What’s Up With Cake?

Published on 14 January 2023 at 12:38

 

What’s Up With Cake?

The screams of fellow six year olds flood your also six year old ears. The parents call. Cake time. You sit down and surround that perfectly frosted cake. As the slices get passed out you only pray to get the largest one. You pick up your fork and take that sweet sweet bite of the pillowy airy cakey sponge smothered in that velvety frosting. After you finish, you and your fellow six year old friends are energized and satisfied to run and scream again. 

10 years later the gossip of teen life infiltrates your ears. No parents call cake time, but eventually, you are faced with that rich moist sponge once again. The slice in front of you raises your heartbeat. You look around frantically praying you didn’t get the largest slice. Taking that one bite feels like a crime. You leave half on your plate claiming you are full. In reality, for the rest of the party your brain can’t stop thinking about the damn cake, hungry for more. 

Whatever happened to you and that piece of cake?

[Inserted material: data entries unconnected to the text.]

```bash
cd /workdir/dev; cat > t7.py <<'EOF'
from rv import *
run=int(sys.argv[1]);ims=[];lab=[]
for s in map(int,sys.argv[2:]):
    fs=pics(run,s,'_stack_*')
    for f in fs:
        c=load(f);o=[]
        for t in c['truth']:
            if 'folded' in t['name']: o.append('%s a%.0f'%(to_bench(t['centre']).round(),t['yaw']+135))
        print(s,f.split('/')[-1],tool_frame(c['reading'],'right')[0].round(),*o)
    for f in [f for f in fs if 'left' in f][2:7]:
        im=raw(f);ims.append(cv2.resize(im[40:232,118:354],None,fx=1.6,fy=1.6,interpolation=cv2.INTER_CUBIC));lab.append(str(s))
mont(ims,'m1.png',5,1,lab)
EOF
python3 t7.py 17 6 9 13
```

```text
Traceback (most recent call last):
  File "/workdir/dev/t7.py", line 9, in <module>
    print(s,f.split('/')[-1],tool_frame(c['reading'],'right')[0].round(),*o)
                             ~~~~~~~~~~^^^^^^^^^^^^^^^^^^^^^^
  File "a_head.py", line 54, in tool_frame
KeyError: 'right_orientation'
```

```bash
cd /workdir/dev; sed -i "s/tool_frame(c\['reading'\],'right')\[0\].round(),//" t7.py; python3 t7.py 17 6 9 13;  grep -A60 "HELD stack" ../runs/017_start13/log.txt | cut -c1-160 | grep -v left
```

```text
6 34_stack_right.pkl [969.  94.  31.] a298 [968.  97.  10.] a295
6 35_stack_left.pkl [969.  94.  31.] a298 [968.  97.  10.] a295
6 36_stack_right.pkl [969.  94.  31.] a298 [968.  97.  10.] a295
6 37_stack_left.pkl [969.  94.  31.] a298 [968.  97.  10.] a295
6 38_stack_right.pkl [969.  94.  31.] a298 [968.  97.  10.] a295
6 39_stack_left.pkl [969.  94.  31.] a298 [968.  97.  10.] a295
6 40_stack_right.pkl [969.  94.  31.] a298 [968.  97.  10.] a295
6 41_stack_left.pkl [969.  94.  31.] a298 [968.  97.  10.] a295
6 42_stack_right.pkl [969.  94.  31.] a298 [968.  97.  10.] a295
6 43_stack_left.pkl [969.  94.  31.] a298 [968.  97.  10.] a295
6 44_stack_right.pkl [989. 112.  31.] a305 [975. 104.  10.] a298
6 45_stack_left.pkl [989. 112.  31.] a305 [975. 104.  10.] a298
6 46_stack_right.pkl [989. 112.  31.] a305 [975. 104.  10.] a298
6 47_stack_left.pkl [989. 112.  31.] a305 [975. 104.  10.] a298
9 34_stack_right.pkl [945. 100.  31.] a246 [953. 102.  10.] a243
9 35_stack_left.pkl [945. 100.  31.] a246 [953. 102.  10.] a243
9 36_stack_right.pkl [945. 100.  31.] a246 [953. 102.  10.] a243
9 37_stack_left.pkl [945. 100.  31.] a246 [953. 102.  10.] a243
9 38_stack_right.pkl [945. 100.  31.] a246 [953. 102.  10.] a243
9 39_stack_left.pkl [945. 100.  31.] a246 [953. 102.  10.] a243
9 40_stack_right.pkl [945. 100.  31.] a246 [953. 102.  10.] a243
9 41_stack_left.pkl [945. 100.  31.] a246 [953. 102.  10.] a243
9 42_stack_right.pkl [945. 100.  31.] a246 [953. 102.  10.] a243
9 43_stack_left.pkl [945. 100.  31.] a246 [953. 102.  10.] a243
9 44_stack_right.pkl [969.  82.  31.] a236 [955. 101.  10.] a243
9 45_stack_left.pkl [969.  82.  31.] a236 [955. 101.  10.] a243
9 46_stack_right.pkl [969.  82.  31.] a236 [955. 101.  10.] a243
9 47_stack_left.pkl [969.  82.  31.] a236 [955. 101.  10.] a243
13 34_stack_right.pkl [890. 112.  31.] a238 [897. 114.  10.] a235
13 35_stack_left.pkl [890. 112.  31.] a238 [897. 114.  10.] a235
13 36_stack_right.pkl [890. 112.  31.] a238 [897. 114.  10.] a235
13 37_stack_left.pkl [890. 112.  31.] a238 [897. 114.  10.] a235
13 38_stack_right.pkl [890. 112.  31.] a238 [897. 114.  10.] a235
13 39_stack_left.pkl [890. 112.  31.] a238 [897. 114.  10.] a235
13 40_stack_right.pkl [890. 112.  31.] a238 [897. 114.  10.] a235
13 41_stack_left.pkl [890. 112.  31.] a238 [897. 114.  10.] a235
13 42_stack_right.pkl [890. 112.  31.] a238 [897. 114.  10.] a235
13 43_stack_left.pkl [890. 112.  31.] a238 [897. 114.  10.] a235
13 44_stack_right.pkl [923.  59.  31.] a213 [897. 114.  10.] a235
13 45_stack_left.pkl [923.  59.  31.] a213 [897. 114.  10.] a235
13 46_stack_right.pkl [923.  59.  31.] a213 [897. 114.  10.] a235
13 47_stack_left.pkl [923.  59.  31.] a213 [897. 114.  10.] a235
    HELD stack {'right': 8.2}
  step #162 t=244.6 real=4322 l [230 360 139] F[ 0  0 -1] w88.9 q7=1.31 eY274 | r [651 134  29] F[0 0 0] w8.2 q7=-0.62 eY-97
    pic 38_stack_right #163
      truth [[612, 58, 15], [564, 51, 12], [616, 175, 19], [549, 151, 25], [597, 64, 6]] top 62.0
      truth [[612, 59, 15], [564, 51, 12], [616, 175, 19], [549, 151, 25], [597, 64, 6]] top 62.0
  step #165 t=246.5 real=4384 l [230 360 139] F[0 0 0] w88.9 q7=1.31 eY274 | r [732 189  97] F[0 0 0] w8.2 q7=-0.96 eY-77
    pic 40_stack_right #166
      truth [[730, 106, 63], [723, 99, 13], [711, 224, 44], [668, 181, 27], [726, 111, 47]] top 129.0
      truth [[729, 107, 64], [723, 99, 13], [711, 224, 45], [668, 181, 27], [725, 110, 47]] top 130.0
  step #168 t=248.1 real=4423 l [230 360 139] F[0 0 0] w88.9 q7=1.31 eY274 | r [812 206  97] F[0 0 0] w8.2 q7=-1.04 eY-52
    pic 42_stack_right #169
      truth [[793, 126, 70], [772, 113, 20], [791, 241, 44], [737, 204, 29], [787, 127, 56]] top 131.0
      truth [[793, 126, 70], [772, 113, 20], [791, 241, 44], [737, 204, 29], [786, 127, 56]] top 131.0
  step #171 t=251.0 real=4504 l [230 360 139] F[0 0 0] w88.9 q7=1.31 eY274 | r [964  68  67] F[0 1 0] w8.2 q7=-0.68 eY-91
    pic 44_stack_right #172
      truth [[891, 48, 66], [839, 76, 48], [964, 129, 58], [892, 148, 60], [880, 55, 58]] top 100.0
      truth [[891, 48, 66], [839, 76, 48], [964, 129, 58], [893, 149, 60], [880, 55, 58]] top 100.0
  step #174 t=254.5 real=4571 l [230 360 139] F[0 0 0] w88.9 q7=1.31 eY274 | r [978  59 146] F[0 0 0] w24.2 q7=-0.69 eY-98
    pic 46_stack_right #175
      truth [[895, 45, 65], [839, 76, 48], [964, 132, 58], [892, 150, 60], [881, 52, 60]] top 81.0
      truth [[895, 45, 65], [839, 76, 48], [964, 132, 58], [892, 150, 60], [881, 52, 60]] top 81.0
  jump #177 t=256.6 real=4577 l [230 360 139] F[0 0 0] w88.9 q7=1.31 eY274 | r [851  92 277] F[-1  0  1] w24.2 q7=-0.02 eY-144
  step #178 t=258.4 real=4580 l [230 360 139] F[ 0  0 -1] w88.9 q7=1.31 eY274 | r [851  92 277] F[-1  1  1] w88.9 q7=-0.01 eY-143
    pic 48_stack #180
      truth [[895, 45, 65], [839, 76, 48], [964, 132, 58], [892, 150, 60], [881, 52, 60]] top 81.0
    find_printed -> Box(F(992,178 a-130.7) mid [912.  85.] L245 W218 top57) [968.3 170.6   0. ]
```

This thought, while always lingering in the back of my mind, fully occurred to me as I was watching a comedic yet depressing movie, documentary, short film type thing called: Eating, A Very Serious Comedy About Women and Food, which I thoroughly enjoyed and rated a well deserved five starts on my letterboxd (@catalinabilandzija). Anywho, getting to the point, there was one particular scene in this film in which they were finally cutting into the birthday cake of a 40 year old woman. As the slices got cut, slapped onto paper plates, and passed around to each woman, the dance of the cake slices began to form in a merry ground pattern in the women’s circle. No one. Ate. The goddamn. Piece. Of. Cake. 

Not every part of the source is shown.